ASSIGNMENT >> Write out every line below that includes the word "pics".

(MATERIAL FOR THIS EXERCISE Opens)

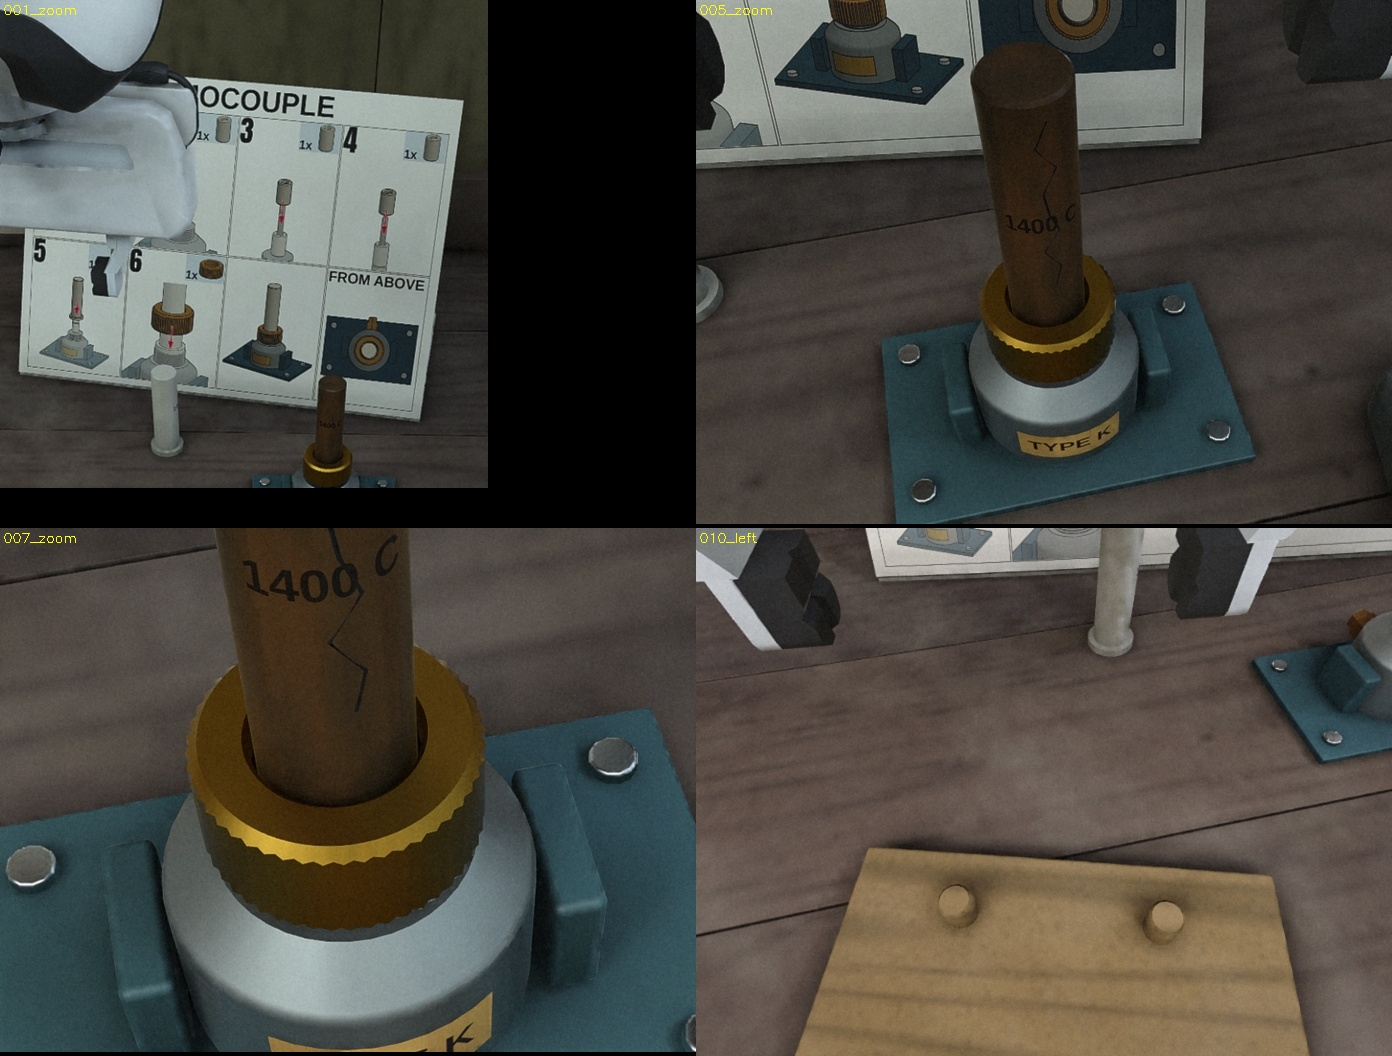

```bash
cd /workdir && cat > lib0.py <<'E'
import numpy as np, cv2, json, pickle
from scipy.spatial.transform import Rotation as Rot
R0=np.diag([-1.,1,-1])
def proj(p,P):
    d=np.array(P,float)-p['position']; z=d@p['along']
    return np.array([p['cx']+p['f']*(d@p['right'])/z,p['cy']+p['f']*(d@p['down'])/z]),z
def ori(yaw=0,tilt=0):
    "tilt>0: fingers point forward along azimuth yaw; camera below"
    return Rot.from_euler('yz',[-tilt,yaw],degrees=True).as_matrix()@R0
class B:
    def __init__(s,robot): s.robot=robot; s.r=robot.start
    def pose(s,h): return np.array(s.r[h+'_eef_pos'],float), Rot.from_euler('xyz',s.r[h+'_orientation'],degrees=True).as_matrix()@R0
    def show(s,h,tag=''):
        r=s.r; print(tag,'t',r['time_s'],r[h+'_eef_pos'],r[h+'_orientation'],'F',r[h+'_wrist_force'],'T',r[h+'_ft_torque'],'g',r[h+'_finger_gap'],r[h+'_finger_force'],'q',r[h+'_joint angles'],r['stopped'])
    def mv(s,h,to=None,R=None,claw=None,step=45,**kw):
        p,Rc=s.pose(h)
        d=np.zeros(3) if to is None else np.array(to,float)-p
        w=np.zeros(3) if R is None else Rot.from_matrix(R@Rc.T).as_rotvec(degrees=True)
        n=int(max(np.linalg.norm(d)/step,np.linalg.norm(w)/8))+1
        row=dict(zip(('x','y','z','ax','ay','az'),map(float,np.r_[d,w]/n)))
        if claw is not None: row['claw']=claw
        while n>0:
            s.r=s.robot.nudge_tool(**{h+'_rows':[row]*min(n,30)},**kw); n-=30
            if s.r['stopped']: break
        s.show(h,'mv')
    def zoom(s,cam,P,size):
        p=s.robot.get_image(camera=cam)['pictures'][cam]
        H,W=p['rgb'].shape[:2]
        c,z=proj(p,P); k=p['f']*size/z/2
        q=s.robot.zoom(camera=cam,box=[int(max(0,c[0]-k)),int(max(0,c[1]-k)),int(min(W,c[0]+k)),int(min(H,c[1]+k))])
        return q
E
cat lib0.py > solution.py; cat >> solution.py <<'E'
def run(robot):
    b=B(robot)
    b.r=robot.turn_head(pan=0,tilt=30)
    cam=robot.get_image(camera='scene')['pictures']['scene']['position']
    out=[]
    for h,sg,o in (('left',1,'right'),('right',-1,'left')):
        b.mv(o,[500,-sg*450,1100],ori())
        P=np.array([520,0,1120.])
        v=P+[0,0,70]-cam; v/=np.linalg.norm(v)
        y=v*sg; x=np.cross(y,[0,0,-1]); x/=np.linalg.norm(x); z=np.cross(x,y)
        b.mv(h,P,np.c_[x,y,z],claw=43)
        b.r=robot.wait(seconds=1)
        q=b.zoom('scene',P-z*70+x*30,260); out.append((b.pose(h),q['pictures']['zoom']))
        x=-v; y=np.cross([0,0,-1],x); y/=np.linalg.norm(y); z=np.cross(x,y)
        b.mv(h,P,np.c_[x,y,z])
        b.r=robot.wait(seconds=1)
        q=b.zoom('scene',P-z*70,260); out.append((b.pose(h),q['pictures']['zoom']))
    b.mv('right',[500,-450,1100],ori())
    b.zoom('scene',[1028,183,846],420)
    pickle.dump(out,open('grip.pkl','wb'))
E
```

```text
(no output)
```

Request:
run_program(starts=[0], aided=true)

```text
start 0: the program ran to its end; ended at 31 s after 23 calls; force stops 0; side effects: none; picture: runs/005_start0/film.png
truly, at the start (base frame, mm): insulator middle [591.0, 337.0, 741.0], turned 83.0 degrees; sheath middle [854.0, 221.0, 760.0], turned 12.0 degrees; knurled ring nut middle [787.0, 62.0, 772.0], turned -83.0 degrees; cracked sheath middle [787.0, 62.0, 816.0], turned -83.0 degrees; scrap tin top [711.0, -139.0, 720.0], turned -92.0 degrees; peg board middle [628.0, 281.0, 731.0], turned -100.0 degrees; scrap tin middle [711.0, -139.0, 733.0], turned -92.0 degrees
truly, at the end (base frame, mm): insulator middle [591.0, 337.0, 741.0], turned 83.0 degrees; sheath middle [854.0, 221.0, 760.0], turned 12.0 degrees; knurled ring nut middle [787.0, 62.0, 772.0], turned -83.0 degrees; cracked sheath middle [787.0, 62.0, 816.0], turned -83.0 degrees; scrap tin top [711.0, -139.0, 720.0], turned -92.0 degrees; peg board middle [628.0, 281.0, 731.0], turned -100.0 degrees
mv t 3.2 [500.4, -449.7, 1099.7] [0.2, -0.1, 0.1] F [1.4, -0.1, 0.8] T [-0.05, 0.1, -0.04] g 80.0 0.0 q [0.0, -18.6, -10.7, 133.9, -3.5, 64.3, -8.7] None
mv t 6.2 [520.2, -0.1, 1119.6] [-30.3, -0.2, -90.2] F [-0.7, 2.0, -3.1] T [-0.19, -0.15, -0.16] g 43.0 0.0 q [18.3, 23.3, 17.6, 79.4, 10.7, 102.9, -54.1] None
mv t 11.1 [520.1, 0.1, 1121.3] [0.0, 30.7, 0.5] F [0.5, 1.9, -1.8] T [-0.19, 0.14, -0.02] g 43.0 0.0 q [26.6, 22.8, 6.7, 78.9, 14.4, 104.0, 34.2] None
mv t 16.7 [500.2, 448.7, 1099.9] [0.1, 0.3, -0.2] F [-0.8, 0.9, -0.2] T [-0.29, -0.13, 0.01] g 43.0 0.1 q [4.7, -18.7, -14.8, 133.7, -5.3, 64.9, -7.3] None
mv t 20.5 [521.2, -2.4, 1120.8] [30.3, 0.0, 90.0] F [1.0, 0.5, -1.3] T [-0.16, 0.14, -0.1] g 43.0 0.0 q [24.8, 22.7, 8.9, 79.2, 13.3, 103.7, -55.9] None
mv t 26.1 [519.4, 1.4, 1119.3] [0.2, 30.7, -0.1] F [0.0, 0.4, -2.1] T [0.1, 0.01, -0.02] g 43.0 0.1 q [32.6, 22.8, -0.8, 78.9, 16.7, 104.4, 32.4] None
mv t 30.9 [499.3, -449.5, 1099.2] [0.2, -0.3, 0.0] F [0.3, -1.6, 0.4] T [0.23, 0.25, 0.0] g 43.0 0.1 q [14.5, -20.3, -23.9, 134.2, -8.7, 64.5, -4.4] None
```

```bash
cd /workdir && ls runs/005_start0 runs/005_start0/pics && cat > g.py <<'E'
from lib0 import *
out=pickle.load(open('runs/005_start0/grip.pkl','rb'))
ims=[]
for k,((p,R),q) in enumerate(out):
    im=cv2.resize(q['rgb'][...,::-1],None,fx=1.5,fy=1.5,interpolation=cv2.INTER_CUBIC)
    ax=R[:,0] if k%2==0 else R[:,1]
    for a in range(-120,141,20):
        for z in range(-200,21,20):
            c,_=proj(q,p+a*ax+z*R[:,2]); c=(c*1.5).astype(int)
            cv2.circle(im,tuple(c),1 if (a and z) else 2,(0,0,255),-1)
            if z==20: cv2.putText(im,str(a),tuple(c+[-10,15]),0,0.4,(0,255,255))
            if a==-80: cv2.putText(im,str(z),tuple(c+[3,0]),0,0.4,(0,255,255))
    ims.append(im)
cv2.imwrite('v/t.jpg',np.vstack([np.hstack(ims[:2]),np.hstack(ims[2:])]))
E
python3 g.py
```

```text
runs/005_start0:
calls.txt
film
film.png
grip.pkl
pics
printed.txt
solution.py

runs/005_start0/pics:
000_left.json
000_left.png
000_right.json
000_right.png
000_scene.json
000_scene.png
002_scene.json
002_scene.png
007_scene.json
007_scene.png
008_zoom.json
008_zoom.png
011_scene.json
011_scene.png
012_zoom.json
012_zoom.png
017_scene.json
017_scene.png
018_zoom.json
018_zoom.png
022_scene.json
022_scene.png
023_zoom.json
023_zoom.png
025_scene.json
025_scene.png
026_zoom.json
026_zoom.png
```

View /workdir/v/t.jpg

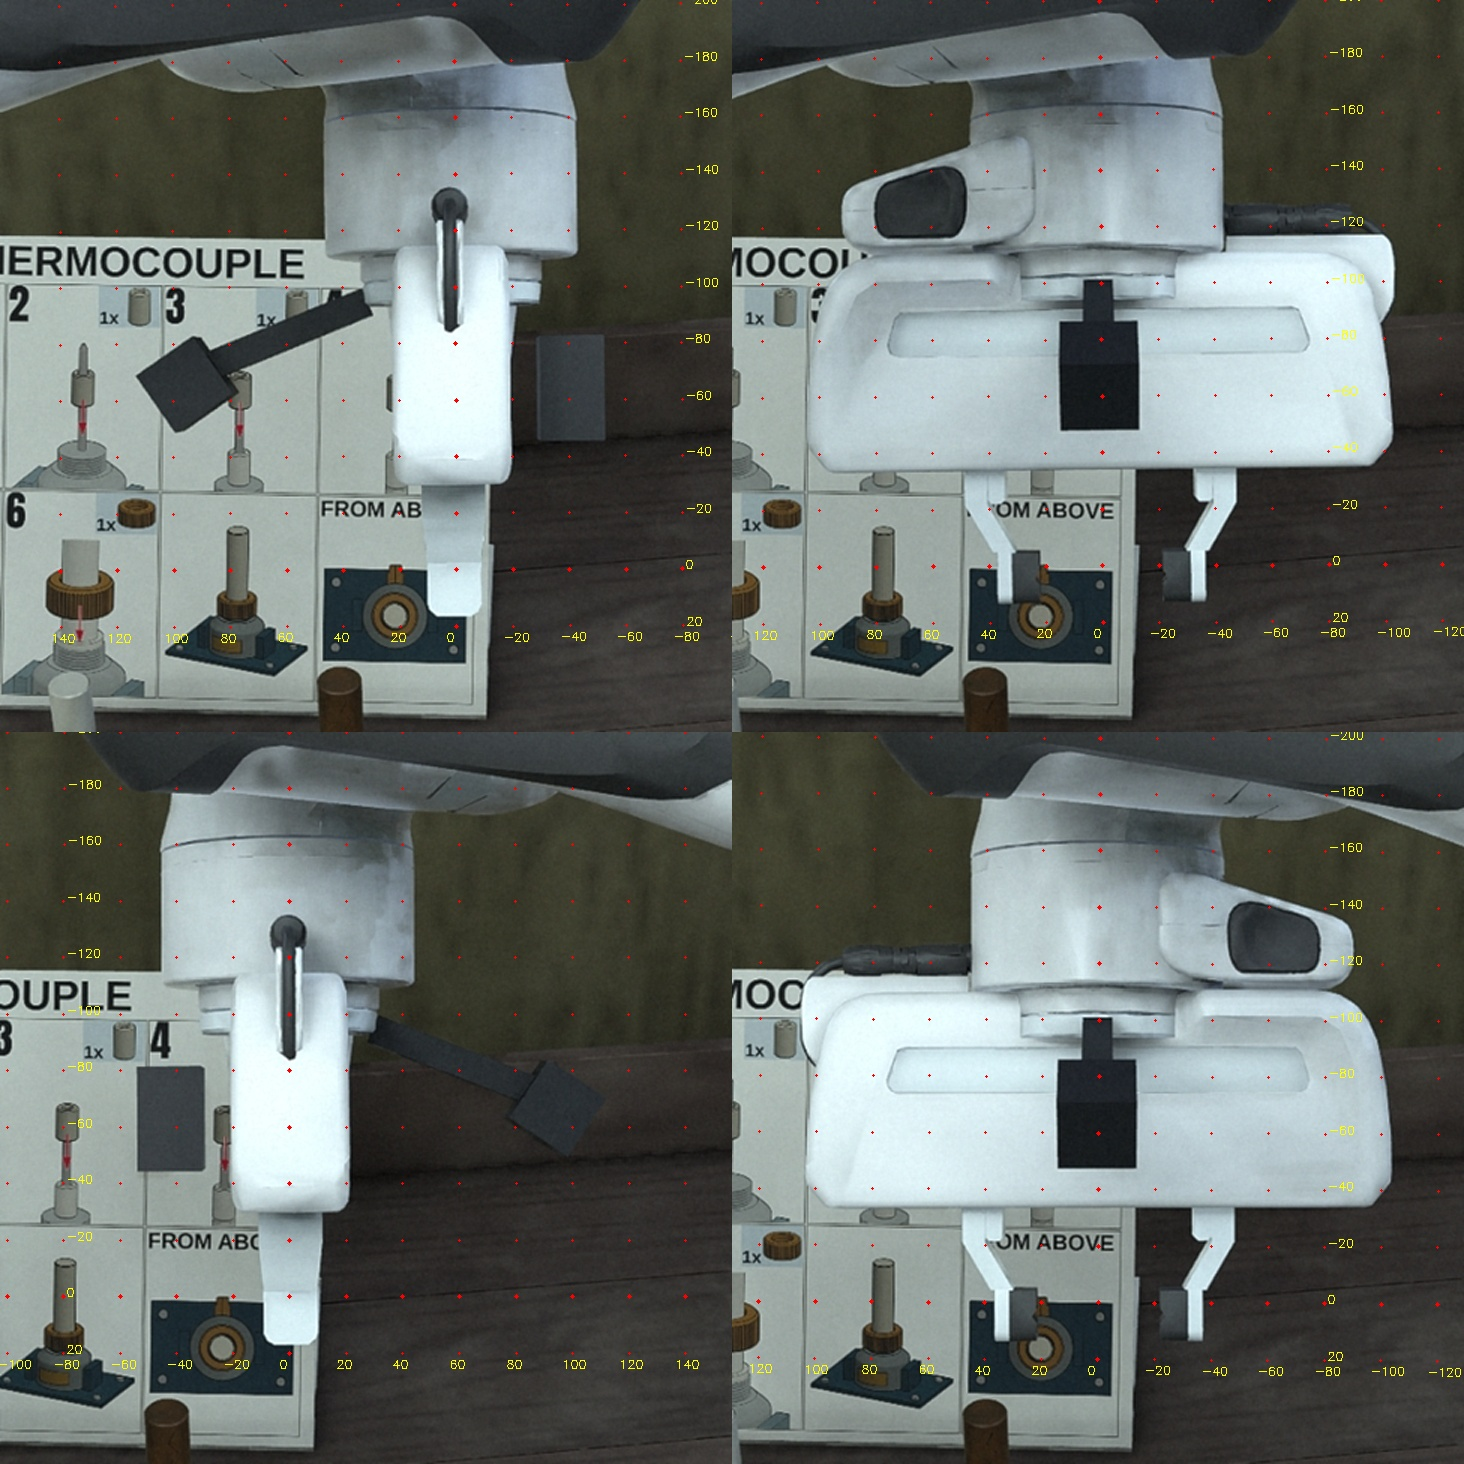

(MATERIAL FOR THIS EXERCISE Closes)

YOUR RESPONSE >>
cd /workdir && ls runs/005_start0 runs/005_start0/pics && cat > g.py <<'E'
pics
runs/005_start0/pics:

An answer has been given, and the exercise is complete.